The virtue of excellence

Saturday, February 11, 2012

Random oTD

Cementing my assessment of race issues...My wife's sister has recently taken to traveling the country, having married a white guy, and thus ending up herding a gaggle of mixed-race kids.   Her line:
"Did you know that when you leave Texas, there are still race issues in the country?  People care about mixed-race familes?  I've never seen that before.?"

So long as there's a booming economy, and enough jobs...ain't nobody got time for race issues, and they make folks poorer.  It's just when scarcity pops up that race is an issue.  If the jobs are all political...then there's race issues.  If you destroy enough jobs with business regulations, minimum wage, etc., that leads to race issues.  If you destroy enough jobs by putting tariffs up...that leads to race issues.  But a rich, free market simply can't afford 'em.

3 comments:

Foseti said...

My wife and my best couple friends are mixed-race. We met them in Seattle, which is (of course) very not-racist.

The problem for our friends, was that everyone there wanted to demonstrate their non-racism . . . and what better way is there for them to do so besides being extremely nice to the mixed-race couple?
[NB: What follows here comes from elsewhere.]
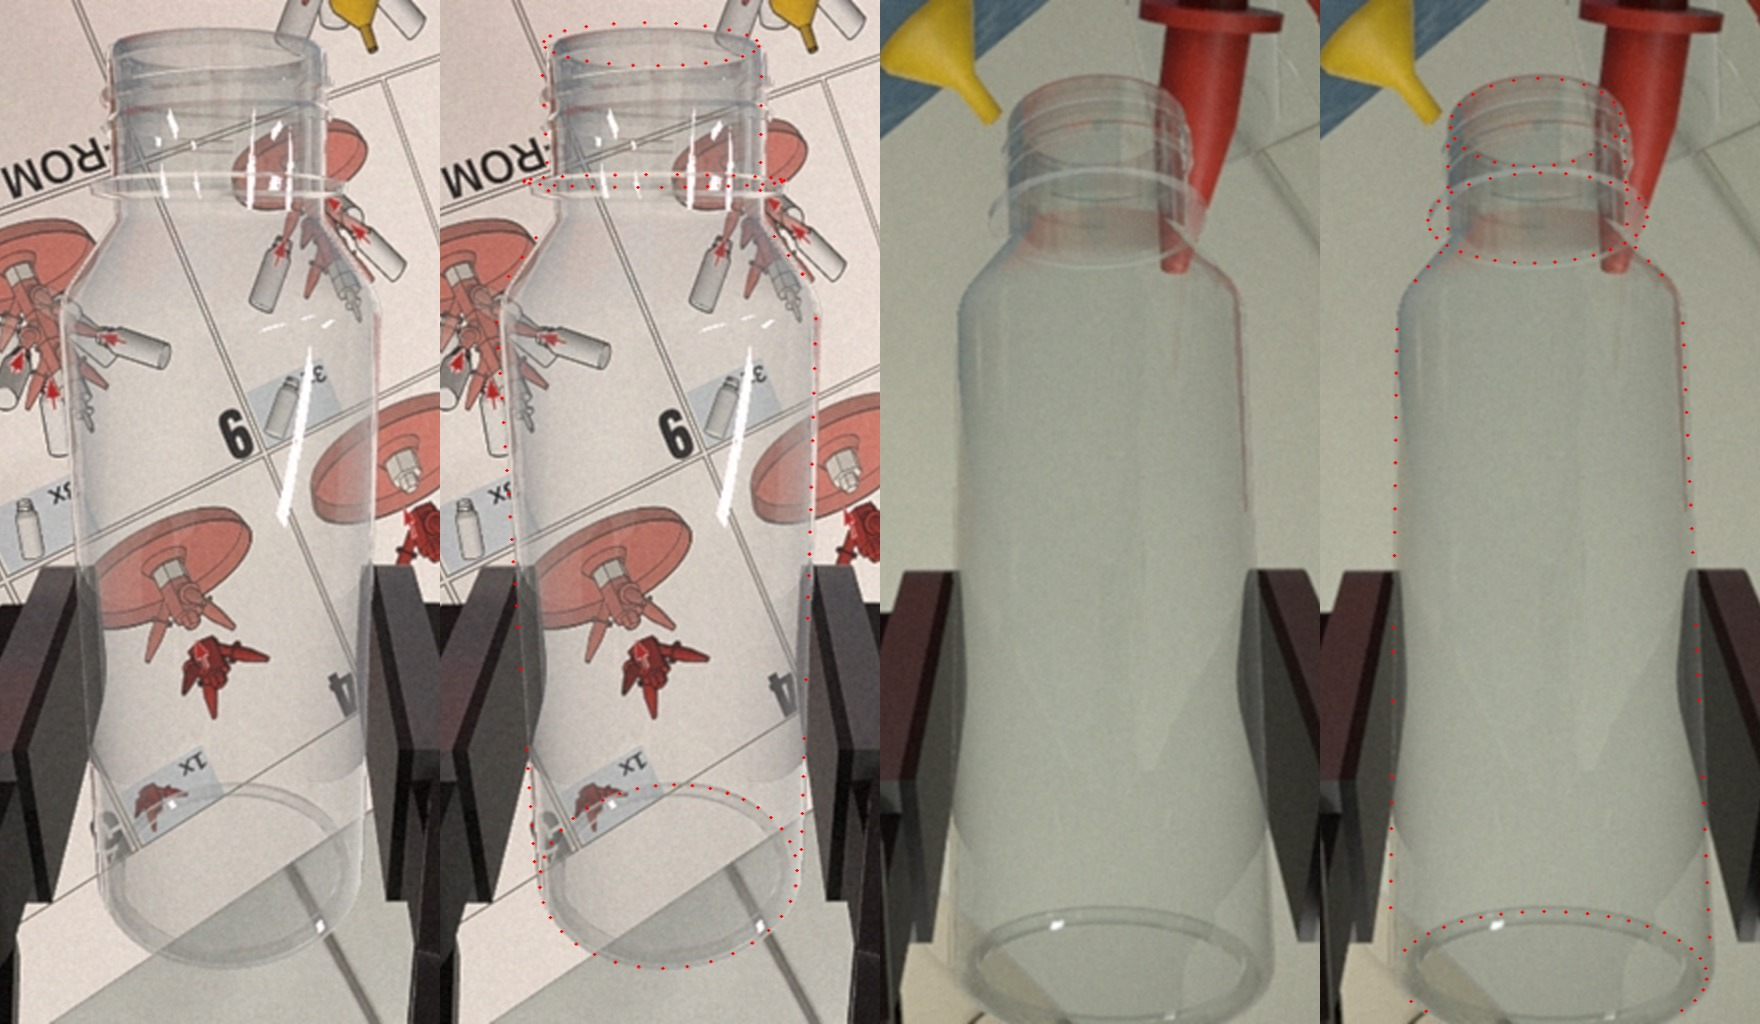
They moved to DC a while ago. Nobody here seems to give it much thought - though they have said that DC is better than Maryland or Virginia.

Aretae said...

Foseti,

As before, my wife (and most of her family) is rather hyper-sensitive to emotional changes.

In Texas, parts of rural North Carolina, and downtown Atlanta...the expectation is that no one notices that the mixed race couple is different. Race is NO factor in the decision.

In parts of California, and much of the West Coast, race IS a factor, and while the super-SWPLs are factoring race differently, it's still heavily factored.

While that's better than in our experience throughout the Midwest (non-whiteness, mixed-raceness is an issue, and it's bad)...it still inhibits socialization rather strongly.

So...in typical long-winded fashion...I agree.

There's race-negativity, race-awareness, and effective race-blindeness.

AFAICT, in DC, the core divide is by class/income, not by race.

Aretae said...

Riffing further,

I think this supports my hypothesis. IN DC, if you're well-dressed, well-spoken, and well-educated, there are no shortage of jobs. In fact, I believe there may be too many? Hence...there's no economic danger in DC to adding someone of a different race...so there's no race issue.

Similarly, the tech industry has a jobs glut, so we have really little concern over the fact that in a typical tech job, the ratio is 1/3 indian, 1/3 oriental, 1/3 white, and 5-10% black. Who cares race, can you code?